Now click OK and that goes ahead and applies those settings to the other model layer. All right one more thing I want to do here, I want to change this gradient, this shadow that I applied to the background shoulder. I am still not entirely happy with it and I am noticing when I look at the shadow that's underneath her jaw line that it's actually brighter and more saturated. So I am going to click on that Gradient layer to make it active and then I am going to press Ctrl+U or Command+U on the Mac to bring up the static version of the Hue Saturation command, no sense doing this with an Adjustment layer and I will click inside the saturation value like so and I will just press Shift+Up arrow until I think that I am getting some more saturated colors back here in the shadow.
I think I will take that guy up to + 65 like so, that's it we don't need to change the Hue or the Lightness. Click OK in order to apply that modification so this is the before version, I will go ahead and press Ctrl+Z, Command+ Z on a Mac, this is the before version which just does not look saturated enough to me and this is the after version with a lot more red inside of it which matches the jaw line and so on. The other thing I would like to do is go ahead and mask this shadow just a little bit so I will add a layer mask by clicking under Add layer mask icon down here at the bottom of the LAYERS panel and then I will press the "b" key in order to switch to the Brush tool.
I have a big soft brush incidentally, size 250 pixels, hardness 0% and black is my foreground color, it's not by default so you may see your background color come up as white, if so press the "x" key to make it black and then I am just going to paint along the shoulder, like so. I may have just painted a way too much of the shadow, in which case I press the "x" key to switch back to white again and paint some of the shadow back in like so and that's too much. So press the "x" key and paint it out again.
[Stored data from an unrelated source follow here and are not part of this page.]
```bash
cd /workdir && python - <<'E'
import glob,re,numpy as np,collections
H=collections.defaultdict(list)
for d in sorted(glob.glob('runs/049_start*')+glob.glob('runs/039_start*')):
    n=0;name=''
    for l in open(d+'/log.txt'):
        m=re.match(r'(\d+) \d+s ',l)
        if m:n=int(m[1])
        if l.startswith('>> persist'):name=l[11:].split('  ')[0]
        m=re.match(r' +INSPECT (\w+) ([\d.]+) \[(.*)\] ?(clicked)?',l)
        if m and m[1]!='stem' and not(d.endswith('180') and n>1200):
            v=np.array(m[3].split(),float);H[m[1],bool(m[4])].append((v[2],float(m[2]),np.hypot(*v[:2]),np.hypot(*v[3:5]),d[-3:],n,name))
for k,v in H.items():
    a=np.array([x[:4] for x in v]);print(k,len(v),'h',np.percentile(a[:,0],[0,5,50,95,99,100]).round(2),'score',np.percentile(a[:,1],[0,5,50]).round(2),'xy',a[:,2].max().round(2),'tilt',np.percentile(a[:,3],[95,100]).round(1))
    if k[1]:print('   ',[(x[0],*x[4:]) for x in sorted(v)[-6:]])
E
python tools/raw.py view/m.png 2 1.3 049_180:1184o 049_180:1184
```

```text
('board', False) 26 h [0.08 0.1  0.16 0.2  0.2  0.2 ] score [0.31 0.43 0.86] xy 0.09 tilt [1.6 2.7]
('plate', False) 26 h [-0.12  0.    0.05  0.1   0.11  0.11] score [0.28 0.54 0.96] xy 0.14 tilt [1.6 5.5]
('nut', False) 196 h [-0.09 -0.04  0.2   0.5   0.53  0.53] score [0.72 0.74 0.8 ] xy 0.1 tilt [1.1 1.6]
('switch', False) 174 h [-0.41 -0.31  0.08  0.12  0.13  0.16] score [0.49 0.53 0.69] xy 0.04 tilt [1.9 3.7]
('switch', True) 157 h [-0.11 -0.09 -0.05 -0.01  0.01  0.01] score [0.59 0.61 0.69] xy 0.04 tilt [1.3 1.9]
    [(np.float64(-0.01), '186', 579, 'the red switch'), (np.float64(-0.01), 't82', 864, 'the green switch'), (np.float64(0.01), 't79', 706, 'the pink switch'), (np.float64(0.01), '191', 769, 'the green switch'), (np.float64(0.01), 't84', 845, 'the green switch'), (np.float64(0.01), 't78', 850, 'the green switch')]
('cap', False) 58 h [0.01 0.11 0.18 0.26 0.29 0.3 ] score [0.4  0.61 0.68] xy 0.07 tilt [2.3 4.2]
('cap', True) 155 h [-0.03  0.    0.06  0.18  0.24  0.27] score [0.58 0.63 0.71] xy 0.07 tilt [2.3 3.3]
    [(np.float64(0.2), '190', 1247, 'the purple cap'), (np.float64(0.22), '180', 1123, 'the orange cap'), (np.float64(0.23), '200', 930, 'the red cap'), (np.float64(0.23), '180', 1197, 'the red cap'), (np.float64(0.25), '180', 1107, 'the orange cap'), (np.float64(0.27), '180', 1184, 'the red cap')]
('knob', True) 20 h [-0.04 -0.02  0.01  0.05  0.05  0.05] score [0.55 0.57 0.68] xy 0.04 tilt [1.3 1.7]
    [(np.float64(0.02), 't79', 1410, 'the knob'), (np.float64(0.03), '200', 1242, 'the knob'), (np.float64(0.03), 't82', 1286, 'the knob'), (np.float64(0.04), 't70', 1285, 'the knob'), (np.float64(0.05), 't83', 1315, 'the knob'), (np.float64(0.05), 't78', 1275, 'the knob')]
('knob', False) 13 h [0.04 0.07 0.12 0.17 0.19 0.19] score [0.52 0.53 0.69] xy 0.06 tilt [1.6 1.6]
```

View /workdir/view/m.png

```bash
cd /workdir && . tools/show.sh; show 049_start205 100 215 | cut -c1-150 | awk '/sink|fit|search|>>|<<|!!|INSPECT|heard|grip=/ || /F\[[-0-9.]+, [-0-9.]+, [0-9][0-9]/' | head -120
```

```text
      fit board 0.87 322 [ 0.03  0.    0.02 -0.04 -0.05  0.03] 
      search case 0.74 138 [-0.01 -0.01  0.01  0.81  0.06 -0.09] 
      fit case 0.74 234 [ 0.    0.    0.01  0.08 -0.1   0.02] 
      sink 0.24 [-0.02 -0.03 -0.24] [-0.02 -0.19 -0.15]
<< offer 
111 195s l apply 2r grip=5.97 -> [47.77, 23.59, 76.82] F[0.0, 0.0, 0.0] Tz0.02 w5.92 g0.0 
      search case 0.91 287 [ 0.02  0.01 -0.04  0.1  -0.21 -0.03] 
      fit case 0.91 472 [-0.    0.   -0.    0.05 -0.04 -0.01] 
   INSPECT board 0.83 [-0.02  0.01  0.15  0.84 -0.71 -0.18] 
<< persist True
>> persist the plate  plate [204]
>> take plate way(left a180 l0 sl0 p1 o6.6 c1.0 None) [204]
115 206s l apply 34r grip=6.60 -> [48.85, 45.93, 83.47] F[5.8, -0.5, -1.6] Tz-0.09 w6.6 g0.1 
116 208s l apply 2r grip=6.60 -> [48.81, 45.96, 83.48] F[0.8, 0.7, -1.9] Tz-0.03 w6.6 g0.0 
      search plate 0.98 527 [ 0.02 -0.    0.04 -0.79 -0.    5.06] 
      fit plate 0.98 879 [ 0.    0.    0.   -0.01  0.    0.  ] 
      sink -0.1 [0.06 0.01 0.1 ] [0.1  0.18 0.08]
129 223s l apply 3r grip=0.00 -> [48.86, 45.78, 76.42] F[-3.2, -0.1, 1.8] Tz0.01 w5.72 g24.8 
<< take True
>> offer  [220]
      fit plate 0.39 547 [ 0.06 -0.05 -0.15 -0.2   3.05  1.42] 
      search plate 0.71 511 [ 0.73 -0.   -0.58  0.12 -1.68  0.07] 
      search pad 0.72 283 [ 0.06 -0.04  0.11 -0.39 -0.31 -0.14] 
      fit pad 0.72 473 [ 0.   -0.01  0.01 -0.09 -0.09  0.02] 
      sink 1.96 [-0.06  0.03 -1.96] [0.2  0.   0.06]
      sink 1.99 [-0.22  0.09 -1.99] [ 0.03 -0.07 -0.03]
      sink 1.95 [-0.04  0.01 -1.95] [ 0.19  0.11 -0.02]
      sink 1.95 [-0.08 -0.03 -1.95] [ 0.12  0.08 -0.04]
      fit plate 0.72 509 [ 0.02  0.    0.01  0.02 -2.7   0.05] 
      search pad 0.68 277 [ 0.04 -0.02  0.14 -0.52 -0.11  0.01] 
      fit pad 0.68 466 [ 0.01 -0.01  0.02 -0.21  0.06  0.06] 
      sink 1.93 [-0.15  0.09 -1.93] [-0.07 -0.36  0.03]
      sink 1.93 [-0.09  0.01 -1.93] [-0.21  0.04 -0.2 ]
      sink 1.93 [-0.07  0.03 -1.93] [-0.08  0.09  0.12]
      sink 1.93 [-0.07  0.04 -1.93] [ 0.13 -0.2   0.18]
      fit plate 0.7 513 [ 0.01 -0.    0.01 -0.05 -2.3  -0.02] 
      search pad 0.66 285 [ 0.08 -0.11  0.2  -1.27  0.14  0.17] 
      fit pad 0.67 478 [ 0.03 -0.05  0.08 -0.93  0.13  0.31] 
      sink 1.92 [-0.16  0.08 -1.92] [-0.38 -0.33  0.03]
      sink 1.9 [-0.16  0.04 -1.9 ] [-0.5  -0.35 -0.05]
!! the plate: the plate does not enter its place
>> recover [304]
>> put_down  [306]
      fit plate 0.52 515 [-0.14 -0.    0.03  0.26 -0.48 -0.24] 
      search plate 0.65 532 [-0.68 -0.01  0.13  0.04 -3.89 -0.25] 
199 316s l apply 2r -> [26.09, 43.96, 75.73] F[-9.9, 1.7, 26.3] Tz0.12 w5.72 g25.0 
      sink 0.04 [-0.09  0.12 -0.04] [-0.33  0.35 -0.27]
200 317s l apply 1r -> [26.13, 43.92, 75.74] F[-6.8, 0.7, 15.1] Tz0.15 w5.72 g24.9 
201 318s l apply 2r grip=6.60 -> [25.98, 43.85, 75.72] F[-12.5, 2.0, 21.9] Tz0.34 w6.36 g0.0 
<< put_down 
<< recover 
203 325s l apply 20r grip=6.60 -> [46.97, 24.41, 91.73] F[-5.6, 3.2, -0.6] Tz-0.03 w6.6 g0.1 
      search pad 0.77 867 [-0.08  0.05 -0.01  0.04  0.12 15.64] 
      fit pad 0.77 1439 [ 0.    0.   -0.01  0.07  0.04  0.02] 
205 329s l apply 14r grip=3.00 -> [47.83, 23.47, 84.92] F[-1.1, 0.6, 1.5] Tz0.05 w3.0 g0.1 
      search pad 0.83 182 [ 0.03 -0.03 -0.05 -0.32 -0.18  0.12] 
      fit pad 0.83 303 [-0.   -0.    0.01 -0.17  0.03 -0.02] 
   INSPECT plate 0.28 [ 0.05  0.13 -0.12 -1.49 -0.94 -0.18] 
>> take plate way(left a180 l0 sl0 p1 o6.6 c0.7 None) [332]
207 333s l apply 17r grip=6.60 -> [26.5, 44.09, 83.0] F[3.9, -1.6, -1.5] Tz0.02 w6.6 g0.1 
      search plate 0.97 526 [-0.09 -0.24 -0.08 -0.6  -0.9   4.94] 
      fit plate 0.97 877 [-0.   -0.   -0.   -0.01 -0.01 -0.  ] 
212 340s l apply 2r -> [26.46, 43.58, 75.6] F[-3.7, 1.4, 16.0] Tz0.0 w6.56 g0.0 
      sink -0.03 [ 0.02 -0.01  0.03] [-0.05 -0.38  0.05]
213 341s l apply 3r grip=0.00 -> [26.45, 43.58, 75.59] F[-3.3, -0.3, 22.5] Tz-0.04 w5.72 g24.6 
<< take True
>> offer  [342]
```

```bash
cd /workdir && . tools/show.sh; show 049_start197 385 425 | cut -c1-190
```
I think that's looking pretty good actually, but I don't know, maybe one more time I will paint with white there in order to bring in some more shadows. That's too harsh now, this is a problem. All right so I will press the "x" key once again, I don't know if you are even tracking what I am doing but I am just going back and forth and pressing the "x" key to switch to white, pressing the "x" key to switch to black, add infinitum and then painting in to see if I can get the shadow effect that I will like, that's I think going to be good enough for this effect and then just to get a sense of what we brought here, I will go ahead and press Shift+F to switch to the Full Screen mode and zoom in a little bit, scroll down as well and this is our final double Exposure effect.
The kind of double exposure effect that would have been impossible in the film days but is more than possible, thanks to a combination of Camera Raw Smart Objects applied to JPEG files bear that in mind as well as some blending and some masking here inside Photoshop.